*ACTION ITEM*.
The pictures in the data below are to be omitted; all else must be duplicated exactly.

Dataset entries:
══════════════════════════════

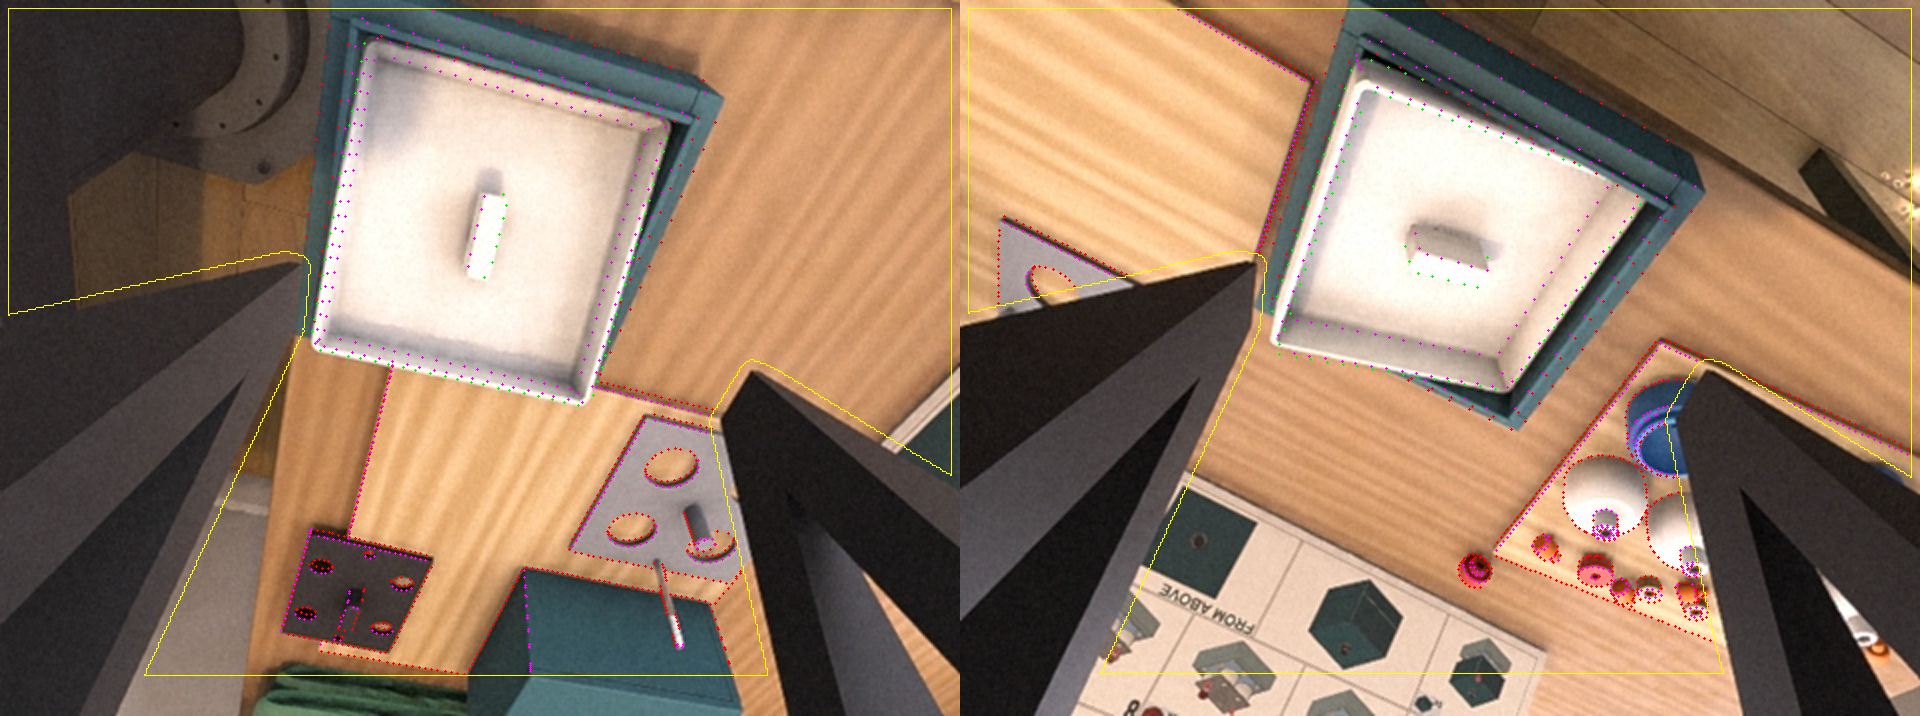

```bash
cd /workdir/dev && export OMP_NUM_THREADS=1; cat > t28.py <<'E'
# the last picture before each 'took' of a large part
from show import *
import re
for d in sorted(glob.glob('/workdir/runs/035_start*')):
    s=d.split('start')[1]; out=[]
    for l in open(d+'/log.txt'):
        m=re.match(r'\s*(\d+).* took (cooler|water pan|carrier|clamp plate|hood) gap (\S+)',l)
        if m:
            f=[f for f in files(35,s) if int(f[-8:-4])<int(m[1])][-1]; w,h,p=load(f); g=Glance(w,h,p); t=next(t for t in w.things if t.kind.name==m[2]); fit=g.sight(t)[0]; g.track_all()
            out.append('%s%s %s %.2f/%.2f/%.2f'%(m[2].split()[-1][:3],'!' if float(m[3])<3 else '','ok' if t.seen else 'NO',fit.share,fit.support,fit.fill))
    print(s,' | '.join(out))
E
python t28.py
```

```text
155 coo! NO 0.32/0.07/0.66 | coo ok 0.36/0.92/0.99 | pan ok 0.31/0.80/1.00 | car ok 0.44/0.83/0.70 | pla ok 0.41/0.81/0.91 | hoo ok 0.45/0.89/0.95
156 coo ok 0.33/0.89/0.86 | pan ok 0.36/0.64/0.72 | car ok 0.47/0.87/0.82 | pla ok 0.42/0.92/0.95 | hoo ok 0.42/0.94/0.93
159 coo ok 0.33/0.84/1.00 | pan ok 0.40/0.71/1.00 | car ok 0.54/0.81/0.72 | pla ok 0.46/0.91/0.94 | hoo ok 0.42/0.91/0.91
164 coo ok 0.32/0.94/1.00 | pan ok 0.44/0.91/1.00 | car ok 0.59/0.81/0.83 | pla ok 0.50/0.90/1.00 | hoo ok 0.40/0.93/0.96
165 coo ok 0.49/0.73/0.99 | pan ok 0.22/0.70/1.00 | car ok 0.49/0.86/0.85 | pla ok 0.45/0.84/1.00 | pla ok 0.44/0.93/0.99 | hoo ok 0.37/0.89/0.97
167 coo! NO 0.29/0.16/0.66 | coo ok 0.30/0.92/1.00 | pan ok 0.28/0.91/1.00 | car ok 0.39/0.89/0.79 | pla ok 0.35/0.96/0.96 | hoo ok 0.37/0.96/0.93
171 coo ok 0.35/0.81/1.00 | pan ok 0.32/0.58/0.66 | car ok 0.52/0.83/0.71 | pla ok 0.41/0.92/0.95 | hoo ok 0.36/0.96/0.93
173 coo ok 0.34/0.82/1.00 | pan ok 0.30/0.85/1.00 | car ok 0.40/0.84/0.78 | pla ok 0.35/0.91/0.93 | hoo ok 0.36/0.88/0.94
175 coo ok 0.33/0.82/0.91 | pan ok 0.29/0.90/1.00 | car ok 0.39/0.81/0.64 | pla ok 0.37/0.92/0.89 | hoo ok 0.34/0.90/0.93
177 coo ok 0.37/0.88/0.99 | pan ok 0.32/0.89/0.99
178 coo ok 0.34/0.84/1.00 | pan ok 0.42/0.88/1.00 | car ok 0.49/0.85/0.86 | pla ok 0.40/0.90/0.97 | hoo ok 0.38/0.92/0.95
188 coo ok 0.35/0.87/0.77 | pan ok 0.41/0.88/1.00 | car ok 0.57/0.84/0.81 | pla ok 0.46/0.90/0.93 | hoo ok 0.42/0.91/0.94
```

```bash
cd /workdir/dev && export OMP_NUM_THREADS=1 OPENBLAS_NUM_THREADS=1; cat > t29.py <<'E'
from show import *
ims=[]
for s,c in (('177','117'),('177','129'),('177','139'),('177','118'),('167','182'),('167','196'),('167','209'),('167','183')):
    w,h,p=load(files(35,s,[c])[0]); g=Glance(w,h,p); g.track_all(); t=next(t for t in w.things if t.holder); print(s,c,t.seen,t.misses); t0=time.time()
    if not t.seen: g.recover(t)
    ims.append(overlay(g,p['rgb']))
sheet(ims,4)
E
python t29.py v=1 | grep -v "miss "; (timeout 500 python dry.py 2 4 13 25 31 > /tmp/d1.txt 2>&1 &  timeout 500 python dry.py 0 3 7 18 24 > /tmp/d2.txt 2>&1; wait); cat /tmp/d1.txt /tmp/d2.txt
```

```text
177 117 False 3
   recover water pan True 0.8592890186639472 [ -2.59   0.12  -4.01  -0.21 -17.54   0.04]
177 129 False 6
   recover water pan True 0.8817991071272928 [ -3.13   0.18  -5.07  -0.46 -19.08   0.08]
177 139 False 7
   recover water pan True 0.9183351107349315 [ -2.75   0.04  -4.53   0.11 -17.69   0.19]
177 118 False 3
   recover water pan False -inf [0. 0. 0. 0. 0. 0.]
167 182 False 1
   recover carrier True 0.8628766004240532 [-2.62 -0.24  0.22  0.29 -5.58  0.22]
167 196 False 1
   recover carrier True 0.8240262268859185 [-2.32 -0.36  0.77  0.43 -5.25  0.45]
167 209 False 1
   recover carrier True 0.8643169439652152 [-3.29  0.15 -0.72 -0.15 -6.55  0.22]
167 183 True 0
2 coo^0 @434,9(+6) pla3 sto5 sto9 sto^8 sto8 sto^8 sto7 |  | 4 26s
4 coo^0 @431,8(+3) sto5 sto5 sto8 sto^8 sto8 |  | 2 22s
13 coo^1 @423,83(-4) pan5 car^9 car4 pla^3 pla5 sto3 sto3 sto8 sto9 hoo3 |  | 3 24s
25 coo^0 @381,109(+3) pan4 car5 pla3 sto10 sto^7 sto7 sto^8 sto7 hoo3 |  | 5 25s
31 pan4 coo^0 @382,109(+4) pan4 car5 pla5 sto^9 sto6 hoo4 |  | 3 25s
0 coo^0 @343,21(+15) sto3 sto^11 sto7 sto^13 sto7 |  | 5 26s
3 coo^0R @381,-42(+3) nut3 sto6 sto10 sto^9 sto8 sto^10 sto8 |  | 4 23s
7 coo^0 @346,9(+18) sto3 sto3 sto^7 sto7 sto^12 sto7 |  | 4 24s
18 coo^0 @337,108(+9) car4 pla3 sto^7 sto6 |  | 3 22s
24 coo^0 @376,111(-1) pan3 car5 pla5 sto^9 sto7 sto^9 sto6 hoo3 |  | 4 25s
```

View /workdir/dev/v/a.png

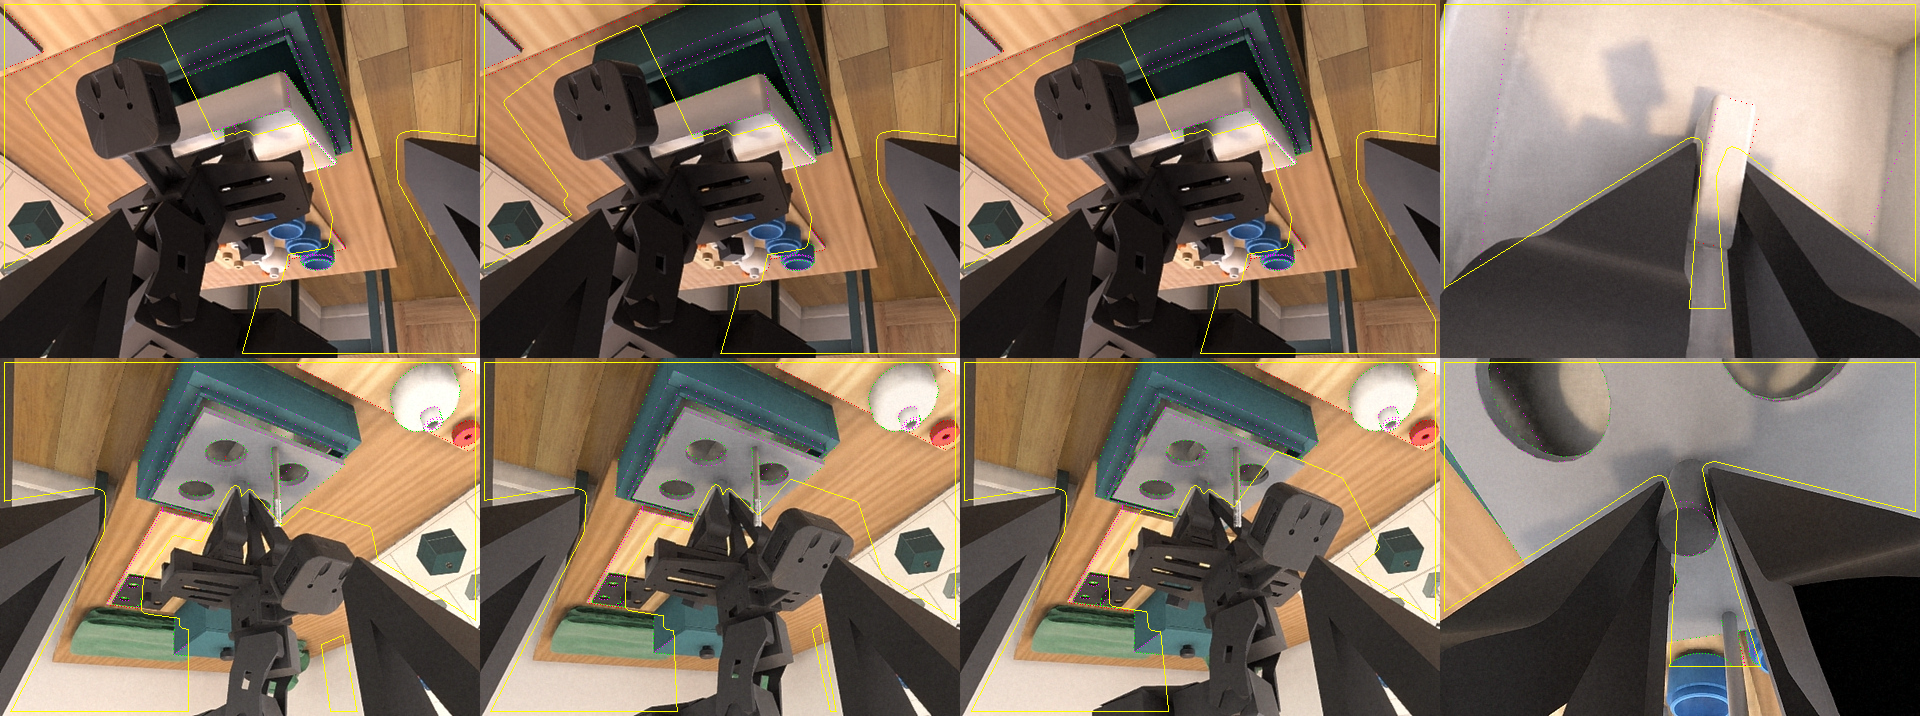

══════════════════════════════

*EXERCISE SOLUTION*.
```bash
cd /workdir/dev && export OMP_NUM_THREADS=1; cat > t28.py <<'E'
# the last picture before each 'took' of a large part
from show import *
import re
for d in sorted(glob.glob('/workdir/runs/035_start*')):
    s=d.split('start')[1]; out=[]
    for l in open(d+'/log.txt'):
        m=re.match(r'\s*(\d+).* took (cooler|water pan|carrier|clamp plate|hood) gap (\S+)',l)
        if m:
            f=[f for f in files(35,s) if int(f[-8:-4])<int(m[1])][-1]; w,h,p=load(f); g=Glance(w,h,p); t=next(t for t in w.things if t.kind.name==m[2]); fit=g.sight(t)[0]; g.track_all()
            out.append('%s%s %s %.2f/%.2f/%.2f'%(m[2].split()[-1][:3],'!' if float(m[3])<3 else '','ok' if t.seen else 'NO',fit.share,fit.support,fit.fill))
    print(s,' | '.join(out))
E
python t28.py
```

```text
155 coo! NO 0.32/0.07/0.66 | coo ok 0.36/0.92/0.99 | pan ok 0.31/0.80/1.00 | car ok 0.44/0.83/0.70 | pla ok 0.41/0.81/0.91 | hoo ok 0.45/0.89/0.95
156 coo ok 0.33/0.89/0.86 | pan ok 0.36/0.64/0.72 | car ok 0.47/0.87/0.82 | pla ok 0.42/0.92/0.95 | hoo ok 0.42/0.94/0.93
159 coo ok 0.33/0.84/1.00 | pan ok 0.40/0.71/1.00 | car ok 0.54/0.81/0.72 | pla ok 0.46/0.91/0.94 | hoo ok 0.42/0.91/0.91
164 coo ok 0.32/0.94/1.00 | pan ok 0.44/0.91/1.00 | car ok 0.59/0.81/0.83 | pla ok 0.50/0.90/1.00 | hoo ok 0.40/0.93/0.96
165 coo ok 0.49/0.73/0.99 | pan ok 0.22/0.70/1.00 | car ok 0.49/0.86/0.85 | pla ok 0.45/0.84/1.00 | pla ok 0.44/0.93/0.99 | hoo ok 0.37/0.89/0.97
167 coo! NO 0.29/0.16/0.66 | coo ok 0.30/0.92/1.00 | pan ok 0.28/0.91/1.00 | car ok 0.39/0.89/0.79 | pla ok 0.35/0.96/0.96 | hoo ok 0.37/0.96/0.93
171 coo ok 0.35/0.81/1.00 | pan ok 0.32/0.58/0.66 | car ok 0.52/0.83/0.71 | pla ok 0.41/0.92/0.95 | hoo ok 0.36/0.96/0.93
173 coo ok 0.34/0.82/1.00 | pan ok 0.30/0.85/1.00 | car ok 0.40/0.84/0.78 | pla ok 0.35/0.91/0.93 | hoo ok 0.36/0.88/0.94
175 coo ok 0.33/0.82/0.91 | pan ok 0.29/0.90/1.00 | car ok 0.39/0.81/0.64 | pla ok 0.37/0.92/0.89 | hoo ok 0.34/0.90/0.93
177 coo ok 0.37/0.88/0.99 | pan ok 0.32/0.89/0.99
178 coo ok 0.34/0.84/1.00 | pan ok 0.42/0.88/1.00 | car ok 0.49/0.85/0.86 | pla ok 0.40/0.90/0.97 | hoo ok 0.38/0.92/0.95
188 coo ok 0.35/0.87/0.77 | pan ok 0.41/0.88/1.00 | car ok 0.57/0.84/0.81 | pla ok 0.46/0.90/0.93 | hoo ok 0.42/0.91/0.94
```

```bash
cd /workdir/dev && export OMP_NUM_THREADS=1 OPENBLAS_NUM_THREADS=1; cat > t29.py <<'E'
from show import *
ims=[]
for s,c in (('177','117'),('177','129'),('177','139'),('177','118'),('167','182'),('167','196'),('167','209'),('167','183')):
    w,h,p=load(files(35,s,[c])[0]); g=Glance(w,h,p); g.track_all(); t=next(t for t in w.things if t.holder); print(s,c,t.seen,t.misses); t0=time.time()
    if not t.seen: g.recover(t)
    ims.append(overlay(g,p['rgb']))
sheet(ims,4)
E
python t29.py v=1 | grep -v "miss "; (timeout 500 python dry.py 2 4 13 25 31 > /tmp/d1.txt 2>&1 &  timeout 500 python dry.py 0 3 7 18 24 > /tmp/d2.txt 2>&1; wait); cat /tmp/d1.txt /tmp/d2.txt
```

```text
177 117 False 3
   recover water pan True 0.8592890186639472 [ -2.59   0.12  -4.01  -0.21 -17.54   0.04]
177 129 False 6
   recover water pan True 0.8817991071272928 [ -3.13   0.18  -5.07  -0.46 -19.08   0.08]
177 139 False 7
   recover water pan True 0.9183351107349315 [ -2.75   0.04  -4.53   0.11 -17.69   0.19]
177 118 False 3
   recover water pan False -inf [0. 0. 0. 0. 0. 0.]
167 182 False 1
   recover carrier True 0.8628766004240532 [-2.62 -0.24  0.22  0.29 -5.58  0.22]
167 196 False 1
   recover carrier True 0.8240262268859185 [-2.32 -0.36  0.77  0.43 -5.25  0.45]
167 209 False 1
   recover carrier True 0.8643169439652152 [-3.29  0.15 -0.72 -0.15 -6.55  0.22]
167 183 True 0
2 coo^0 @434,9(+6) pla3 sto5 sto9 sto^8 sto8 sto^8 sto7 |  | 4 26s
4 coo^0 @431,8(+3) sto5 sto5 sto8 sto^8 sto8 |  | 2 22s
13 coo^1 @423,83(-4) pan5 car^9 car4 pla^3 pla5 sto3 sto3 sto8 sto9 hoo3 |  | 3 24s
25 coo^0 @381,109(+3) pan4 car5 pla3 sto10 sto^7 sto7 sto^8 sto7 hoo3 |  | 5 25s
31 pan4 coo^0 @382,109(+4) pan4 car5 pla5 sto^9 sto6 hoo4 |  | 3 25s
0 coo^0 @343,21(+15) sto3 sto^11 sto7 sto^13 sto7 |  | 5 26s
3 coo^0R @381,-42(+3) nut3 sto6 sto10 sto^9 sto8 sto^10 sto8 |  | 4 23s
7 coo^0 @346,9(+18) sto3 sto3 sto^7 sto7 sto^12 sto7 |  | 4 24s
18 coo^0 @337,108(+9) car4 pla3 sto^7 sto6 |  | 3 22s
24 coo^0 @376,111(-1) pan3 car5 pla5 sto^9 sto7 sto^9 sto6 hoo3 |  | 4 25s
```

View /workdir/dev/v/a.png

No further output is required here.